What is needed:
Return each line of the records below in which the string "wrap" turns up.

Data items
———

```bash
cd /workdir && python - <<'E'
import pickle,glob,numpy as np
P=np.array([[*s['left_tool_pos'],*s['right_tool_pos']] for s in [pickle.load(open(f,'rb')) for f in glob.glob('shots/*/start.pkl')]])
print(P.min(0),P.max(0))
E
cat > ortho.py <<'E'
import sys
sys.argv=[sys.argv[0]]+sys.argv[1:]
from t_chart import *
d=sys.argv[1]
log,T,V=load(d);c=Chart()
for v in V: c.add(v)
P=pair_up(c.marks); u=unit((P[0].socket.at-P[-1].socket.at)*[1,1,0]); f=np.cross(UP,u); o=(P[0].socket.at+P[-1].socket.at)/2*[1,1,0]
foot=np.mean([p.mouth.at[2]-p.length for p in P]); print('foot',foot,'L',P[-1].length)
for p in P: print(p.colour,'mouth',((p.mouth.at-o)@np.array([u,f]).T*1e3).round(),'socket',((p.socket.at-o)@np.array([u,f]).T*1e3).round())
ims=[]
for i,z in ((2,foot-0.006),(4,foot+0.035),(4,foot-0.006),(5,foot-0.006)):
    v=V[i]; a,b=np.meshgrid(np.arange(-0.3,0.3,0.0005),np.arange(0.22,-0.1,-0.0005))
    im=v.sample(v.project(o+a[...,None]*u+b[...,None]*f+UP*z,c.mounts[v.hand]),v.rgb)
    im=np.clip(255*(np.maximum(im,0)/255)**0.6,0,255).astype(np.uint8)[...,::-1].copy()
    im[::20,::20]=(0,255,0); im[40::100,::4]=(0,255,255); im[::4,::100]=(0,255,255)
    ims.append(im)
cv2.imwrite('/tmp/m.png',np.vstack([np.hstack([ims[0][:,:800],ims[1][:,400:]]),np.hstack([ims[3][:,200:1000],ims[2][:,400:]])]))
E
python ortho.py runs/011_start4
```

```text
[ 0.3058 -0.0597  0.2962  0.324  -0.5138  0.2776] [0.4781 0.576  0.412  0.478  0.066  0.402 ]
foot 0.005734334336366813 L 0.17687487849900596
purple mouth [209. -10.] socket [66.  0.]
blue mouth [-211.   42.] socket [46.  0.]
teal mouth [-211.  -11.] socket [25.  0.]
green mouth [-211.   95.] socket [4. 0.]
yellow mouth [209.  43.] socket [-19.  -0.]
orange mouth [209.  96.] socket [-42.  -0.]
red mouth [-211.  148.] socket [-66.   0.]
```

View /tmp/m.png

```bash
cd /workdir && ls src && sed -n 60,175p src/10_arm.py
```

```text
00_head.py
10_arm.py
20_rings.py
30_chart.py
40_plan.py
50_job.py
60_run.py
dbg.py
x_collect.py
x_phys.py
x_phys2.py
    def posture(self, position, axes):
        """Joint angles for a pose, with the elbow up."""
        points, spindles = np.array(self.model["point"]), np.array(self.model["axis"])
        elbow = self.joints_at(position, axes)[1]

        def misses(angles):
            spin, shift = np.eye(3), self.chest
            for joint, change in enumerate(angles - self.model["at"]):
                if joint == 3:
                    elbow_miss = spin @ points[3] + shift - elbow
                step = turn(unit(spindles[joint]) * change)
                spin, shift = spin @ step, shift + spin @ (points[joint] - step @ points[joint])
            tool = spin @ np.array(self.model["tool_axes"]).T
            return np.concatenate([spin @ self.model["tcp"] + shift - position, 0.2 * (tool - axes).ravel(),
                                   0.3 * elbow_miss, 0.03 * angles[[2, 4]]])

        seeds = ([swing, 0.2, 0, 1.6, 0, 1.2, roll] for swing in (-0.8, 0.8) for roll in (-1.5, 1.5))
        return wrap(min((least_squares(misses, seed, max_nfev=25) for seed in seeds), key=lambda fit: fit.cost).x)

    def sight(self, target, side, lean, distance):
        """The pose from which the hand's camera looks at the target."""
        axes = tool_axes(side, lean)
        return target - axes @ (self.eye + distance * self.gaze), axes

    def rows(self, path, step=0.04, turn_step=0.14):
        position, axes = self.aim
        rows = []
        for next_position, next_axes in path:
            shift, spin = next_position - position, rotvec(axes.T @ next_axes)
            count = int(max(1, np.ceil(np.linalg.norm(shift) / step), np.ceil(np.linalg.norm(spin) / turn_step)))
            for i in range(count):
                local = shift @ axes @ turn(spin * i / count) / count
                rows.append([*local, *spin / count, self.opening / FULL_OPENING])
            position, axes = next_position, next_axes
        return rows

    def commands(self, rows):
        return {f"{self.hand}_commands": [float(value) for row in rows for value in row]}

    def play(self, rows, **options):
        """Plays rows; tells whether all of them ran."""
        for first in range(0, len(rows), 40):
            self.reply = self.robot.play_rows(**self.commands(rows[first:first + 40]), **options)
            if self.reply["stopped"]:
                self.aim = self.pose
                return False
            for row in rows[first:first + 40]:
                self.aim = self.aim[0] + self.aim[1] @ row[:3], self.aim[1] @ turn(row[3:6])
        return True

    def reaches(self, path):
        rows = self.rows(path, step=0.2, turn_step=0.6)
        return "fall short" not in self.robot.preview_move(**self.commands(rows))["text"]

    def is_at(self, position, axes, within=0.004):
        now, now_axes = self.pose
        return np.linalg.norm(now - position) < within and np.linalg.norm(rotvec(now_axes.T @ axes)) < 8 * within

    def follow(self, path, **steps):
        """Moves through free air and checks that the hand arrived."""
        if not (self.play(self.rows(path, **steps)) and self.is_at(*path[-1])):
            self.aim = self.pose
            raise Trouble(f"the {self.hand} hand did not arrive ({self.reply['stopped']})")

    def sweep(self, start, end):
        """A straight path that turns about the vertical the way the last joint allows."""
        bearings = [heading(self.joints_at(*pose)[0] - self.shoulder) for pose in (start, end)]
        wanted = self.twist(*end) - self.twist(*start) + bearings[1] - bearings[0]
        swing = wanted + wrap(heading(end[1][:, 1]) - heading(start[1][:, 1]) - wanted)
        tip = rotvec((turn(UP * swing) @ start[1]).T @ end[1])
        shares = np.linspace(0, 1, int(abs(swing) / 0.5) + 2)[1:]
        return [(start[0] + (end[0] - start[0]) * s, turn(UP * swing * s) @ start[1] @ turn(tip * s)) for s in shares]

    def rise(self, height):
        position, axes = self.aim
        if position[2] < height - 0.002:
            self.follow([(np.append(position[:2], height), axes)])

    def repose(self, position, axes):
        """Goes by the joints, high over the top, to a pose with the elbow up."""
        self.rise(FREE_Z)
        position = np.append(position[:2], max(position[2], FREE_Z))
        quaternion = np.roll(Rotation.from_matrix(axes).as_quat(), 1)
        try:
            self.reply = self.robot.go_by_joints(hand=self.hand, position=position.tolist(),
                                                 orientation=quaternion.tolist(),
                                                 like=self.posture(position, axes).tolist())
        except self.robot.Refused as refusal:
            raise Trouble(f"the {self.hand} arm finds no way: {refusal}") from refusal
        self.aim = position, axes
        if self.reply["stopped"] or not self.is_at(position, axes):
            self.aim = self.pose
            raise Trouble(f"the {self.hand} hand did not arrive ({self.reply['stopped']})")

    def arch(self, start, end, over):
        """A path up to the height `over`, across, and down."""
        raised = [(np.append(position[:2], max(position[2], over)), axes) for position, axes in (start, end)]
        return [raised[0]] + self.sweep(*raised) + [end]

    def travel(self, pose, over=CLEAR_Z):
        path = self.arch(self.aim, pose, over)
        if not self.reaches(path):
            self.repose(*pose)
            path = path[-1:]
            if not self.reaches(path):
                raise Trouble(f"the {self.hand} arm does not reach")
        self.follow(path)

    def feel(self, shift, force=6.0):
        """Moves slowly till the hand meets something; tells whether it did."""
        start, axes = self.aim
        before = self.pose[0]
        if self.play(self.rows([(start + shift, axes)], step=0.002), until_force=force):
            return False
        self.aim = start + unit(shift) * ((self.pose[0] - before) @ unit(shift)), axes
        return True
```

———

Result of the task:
        return wrap(min((least_squares(misses, seed, max_nfev=25) for seed in seeds), key=lambda fit: fit.cost).x)
        swing = wanted + wrap(heading(end[1][:, 1]) - heading(start[1][:, 1]) - wanted)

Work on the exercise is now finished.